As shown in fig. 2, 28 days after the ligation of left anterior descending coronary artery in mice, the Ejection Fraction (EF) and the minor axis shortening rate (FS) were significantly decreased in the myocardial infarction group compared to the sham group (P <0.001vs. sham group), while the ASH group reversed the above phenomenon (# P <0.05vs. myocardial infarction group). As shown in fig. 3, the myocardial infarction model group showed an increase in the heart-weight ratio (P <0.001vs. sham) compared to the sham group, and ASH decreased the increase in the heart-weight ratio of mice induced by myocardial infarction (# P <0.05vs. myocardial infarction group, # P <0.01vs. myocardial infarction group, # P <0.001vs. myocardial infarction group). As shown in fig. 4, the myocardial fibrosis area was significantly increased in the myocardial infarction model group compared to the sham group (# # P <0.001vs. sham), while ASH decreased the increase in the mouse fibrosis area caused by myocardial infarction (# # P <0.001vs. myocardial infarction group).

Claims

Use of an ASH in the manufacture of a myocardial preservation medicament, the ASH having the structure:
2. the use according to claim 1, wherein the use is that ASH can be used for the prevention and treatment of the following diseases: myocarditis, myocardial ischemia, arrhythmia, heart failure, myocardial infarction, cardiac insufficiency.
3. The use according to claim 2, wherein the use is ASH that can be used for the prevention and treatment of heart failure.
4. The use according to claim 2, wherein the use is for the prevention and treatment of heart failure caused by myocardial infarction by ASH.
5. The use according to claim 2, wherein the use is for improving cardiac function and reducing the increase in weight ratio of heart to weight and area of fibrosis due to myocardial infarction in ASH.
6. The use of claim 1, wherein the medicament is prepared from ASH as a pharmaceutically active ingredient in any one of the pharmaceutical dosage forms for administration.

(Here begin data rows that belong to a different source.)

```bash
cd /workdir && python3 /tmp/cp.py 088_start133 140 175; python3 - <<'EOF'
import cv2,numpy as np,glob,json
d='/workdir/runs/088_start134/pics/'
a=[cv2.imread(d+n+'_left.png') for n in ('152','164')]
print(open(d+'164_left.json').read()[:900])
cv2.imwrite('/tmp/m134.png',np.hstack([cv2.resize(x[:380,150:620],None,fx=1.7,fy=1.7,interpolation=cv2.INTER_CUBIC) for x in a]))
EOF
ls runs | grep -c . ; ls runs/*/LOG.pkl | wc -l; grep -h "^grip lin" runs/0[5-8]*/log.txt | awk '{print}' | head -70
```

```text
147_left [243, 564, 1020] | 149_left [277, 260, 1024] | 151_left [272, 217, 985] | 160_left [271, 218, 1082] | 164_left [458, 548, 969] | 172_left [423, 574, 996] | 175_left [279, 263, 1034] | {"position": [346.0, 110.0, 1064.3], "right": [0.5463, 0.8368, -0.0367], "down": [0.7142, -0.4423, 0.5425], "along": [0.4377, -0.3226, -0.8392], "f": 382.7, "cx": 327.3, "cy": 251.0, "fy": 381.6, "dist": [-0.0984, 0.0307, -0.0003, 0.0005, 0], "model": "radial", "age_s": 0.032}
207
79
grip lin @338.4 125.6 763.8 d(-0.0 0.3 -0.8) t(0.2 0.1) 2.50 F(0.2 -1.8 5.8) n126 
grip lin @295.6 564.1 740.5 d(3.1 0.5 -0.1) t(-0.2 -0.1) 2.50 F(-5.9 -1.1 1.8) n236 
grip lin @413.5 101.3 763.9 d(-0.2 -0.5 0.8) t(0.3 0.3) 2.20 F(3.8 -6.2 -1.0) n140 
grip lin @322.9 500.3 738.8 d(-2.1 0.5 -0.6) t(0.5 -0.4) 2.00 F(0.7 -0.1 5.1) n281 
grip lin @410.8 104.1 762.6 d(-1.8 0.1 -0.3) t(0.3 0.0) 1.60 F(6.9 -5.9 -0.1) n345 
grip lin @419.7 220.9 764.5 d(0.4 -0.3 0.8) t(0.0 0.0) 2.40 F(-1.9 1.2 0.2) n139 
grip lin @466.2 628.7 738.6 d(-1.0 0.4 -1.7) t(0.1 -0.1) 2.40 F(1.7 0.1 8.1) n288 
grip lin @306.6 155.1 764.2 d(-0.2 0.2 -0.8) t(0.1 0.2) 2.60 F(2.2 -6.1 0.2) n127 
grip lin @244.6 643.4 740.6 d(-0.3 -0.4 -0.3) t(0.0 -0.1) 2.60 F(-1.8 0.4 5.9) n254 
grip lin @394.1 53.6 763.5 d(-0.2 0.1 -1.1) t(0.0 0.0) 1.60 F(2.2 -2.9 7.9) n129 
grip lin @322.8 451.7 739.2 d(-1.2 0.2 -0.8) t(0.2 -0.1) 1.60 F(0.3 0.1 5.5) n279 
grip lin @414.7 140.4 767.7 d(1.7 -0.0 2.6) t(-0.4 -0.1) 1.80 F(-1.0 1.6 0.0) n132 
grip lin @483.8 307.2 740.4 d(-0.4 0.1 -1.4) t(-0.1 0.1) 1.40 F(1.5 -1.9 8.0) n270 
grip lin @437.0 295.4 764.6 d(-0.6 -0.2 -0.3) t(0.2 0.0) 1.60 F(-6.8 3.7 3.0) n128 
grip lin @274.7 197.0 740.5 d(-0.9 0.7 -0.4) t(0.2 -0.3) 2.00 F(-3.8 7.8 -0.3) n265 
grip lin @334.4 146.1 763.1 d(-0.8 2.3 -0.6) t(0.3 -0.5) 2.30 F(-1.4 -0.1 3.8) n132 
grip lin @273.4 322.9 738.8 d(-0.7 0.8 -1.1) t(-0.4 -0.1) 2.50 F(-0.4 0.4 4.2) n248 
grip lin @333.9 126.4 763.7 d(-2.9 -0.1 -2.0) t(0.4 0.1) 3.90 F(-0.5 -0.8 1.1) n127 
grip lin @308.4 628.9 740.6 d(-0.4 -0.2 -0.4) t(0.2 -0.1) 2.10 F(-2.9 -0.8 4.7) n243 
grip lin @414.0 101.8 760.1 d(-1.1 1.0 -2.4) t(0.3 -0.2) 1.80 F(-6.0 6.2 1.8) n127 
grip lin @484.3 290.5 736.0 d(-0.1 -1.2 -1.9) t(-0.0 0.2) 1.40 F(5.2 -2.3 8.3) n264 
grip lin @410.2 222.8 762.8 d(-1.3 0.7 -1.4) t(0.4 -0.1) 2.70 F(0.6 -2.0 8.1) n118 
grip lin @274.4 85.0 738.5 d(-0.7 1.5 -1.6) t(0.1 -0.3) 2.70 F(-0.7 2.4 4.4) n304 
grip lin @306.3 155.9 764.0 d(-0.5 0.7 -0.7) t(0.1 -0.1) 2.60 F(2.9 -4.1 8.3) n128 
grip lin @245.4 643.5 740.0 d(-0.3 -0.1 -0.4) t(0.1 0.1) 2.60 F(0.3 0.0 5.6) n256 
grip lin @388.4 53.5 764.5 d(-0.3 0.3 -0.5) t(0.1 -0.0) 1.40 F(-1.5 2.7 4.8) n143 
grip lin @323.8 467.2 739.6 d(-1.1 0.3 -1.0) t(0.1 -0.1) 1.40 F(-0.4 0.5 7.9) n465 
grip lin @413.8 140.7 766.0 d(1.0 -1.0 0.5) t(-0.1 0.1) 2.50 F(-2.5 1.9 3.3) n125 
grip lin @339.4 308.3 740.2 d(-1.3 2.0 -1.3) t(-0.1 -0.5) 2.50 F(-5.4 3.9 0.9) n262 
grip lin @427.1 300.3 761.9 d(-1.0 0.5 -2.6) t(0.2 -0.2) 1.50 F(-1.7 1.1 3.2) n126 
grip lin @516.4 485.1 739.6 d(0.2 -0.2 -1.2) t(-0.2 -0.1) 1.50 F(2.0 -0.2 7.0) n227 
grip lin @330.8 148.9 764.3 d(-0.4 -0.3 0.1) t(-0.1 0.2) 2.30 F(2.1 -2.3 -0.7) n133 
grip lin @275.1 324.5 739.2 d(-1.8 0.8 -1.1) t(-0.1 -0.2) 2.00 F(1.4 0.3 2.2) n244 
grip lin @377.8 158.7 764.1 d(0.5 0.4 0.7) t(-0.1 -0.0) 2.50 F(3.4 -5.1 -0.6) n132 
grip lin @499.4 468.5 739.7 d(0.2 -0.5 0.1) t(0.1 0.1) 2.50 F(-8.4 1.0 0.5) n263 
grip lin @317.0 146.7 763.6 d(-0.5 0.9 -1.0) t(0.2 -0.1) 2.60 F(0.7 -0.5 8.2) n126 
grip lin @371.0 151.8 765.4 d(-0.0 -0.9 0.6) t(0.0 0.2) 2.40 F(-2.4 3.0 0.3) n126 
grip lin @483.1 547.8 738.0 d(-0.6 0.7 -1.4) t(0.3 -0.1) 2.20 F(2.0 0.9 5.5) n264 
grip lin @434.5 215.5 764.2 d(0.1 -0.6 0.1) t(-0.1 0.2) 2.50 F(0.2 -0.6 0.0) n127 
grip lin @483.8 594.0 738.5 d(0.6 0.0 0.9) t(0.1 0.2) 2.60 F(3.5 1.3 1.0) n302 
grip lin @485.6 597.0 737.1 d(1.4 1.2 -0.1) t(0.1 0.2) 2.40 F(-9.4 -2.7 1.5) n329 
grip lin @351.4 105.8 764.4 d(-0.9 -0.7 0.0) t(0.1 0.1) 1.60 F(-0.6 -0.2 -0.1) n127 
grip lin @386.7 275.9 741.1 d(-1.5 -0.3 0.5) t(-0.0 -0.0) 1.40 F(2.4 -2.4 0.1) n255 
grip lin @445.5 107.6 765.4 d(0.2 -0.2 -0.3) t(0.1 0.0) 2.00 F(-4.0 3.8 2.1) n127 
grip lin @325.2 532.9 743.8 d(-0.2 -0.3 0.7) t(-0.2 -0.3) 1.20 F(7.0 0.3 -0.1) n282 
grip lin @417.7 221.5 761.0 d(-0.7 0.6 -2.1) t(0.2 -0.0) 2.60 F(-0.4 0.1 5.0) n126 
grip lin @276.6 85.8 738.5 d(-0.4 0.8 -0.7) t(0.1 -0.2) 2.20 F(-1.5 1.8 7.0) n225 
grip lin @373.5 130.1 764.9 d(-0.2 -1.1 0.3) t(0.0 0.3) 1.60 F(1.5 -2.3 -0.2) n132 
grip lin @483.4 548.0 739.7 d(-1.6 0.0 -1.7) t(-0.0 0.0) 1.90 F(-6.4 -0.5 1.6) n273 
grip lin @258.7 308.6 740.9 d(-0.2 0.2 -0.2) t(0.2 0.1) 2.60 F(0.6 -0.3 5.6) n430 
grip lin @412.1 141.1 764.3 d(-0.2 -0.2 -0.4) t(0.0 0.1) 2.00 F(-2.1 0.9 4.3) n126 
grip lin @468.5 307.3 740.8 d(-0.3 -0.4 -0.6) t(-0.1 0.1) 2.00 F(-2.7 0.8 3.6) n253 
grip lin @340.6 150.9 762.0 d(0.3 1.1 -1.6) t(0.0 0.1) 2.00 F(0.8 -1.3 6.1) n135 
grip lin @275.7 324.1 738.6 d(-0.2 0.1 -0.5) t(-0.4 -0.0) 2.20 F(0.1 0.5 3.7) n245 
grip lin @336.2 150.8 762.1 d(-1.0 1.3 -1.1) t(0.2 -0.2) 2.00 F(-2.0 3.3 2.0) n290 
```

7. The use of claim 1, wherein the pharmaceutical dosage form is selected from the group consisting of: oral preparation, injection, patch, and suppository.
8. The use of claim 7, wherein the pharmaceutical dosage form is selected from the group consisting of: oral preparation and injection.
9. The use of claim 8, wherein the pharmaceutical dosage form is selected from the group consisting of: can be made into injection.
10. The use according to claim 1, wherein the use comprises ASH or a pharmaceutically acceptable salt thereof.